Cochran and Harpending (2009: 137) use a model to suggest that a new allele that provides a selective advantage of 5% will – in a well-mixed population – rise to a high frequency in about 8,000 years.

However, population movements in history have also been a major vehicle by which genetic change and evolution have progressed. While geographical barriers (like oceans, deserts and mountains) and distance have certainly keep many human populations genetically isolated for long periods of time, as in the case of Native Americans and Australian Aborigines, in the Old World of Eurasia gene flow has been much more common.

As a result of trading, colonisation, conquests, the slave trade, and migrations, the Old World has seen a considerably greater degree of gene flow historically as compared with, say, the Americas before the late 15th century or Japan (Cochran and Harpending 2009: 144–145).

It follows, then, that such gene flow – given differential regional evolution – has also been an additional factor in driving genetic change in certain populations.

To take a concrete example, the Roman emperor Marcus Aurelius hired some 8,000 Sarmatians from what is now Southern Russia as mercenaries, and then sent them to Britain, where they appeared to have permanently settled. Cochran and Harpending (2009: 147) speculate that, if these Sarmatians introduced some favourable gene allele variants into Britain, over time many modern British people will now carry those alleles after a few thousand years of mixing. So even a small population movement can, over time, have large genetic effects.
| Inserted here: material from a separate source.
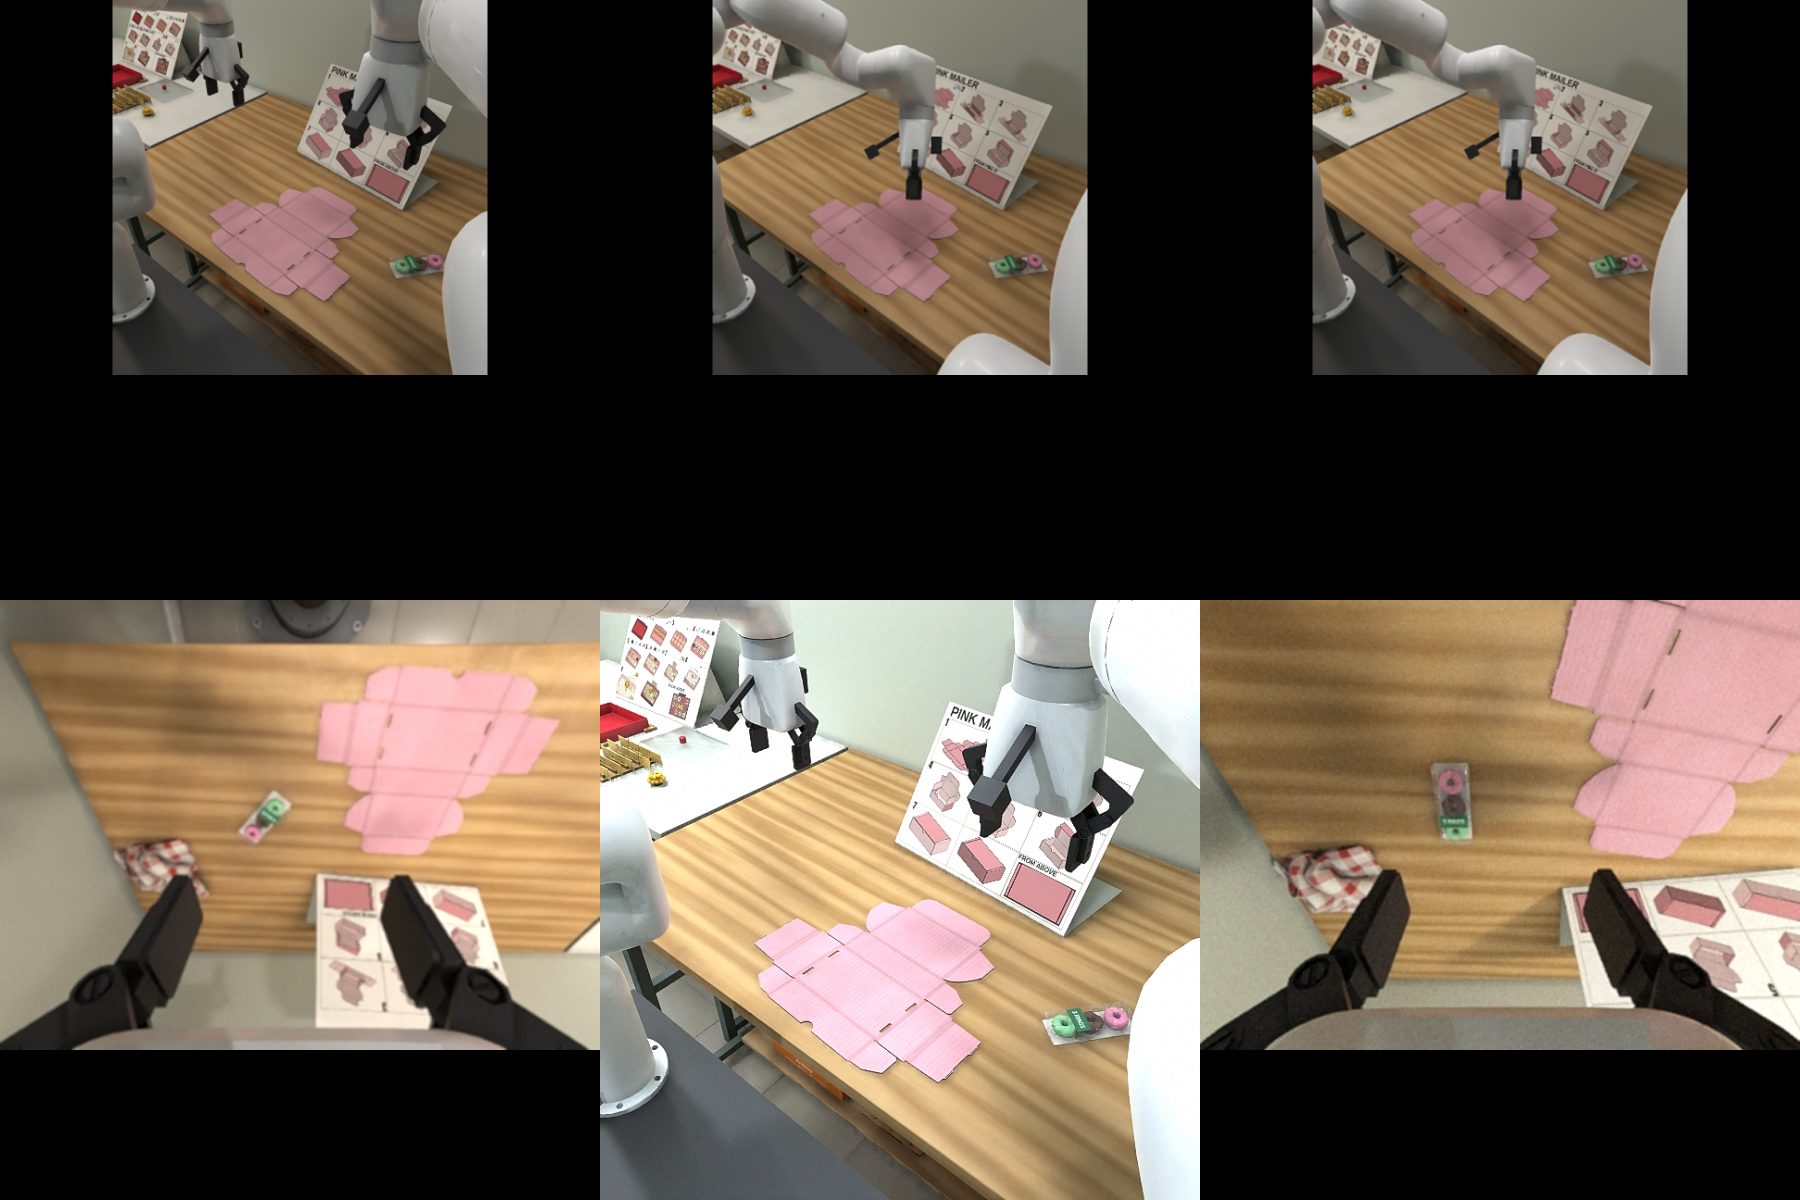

Large-scale population movements and migrations have also been a more radical manner in which gene flow is accelerated. At the end of the Roman empire, there were large-scale migrations of northern Europeans into the Mediterranean world. One such group was the Vandals, who ended up in North Africa. Cochran and Harpending (2009: 151) speculate that the Vandals spread the allele that causes blue eyes into North Africa, so that the blue eyes now found amongst the North African Berbers and Tuaregs can be traced to gene flow between their ancestors and the ancient Vandals.

BIBLIOGRAPHY
Cochran, Gregory and Henry Harpending. 2009. The 10,000 Year Explosion: How Civilization Accelerated Human Evolution. Basic Books, New York.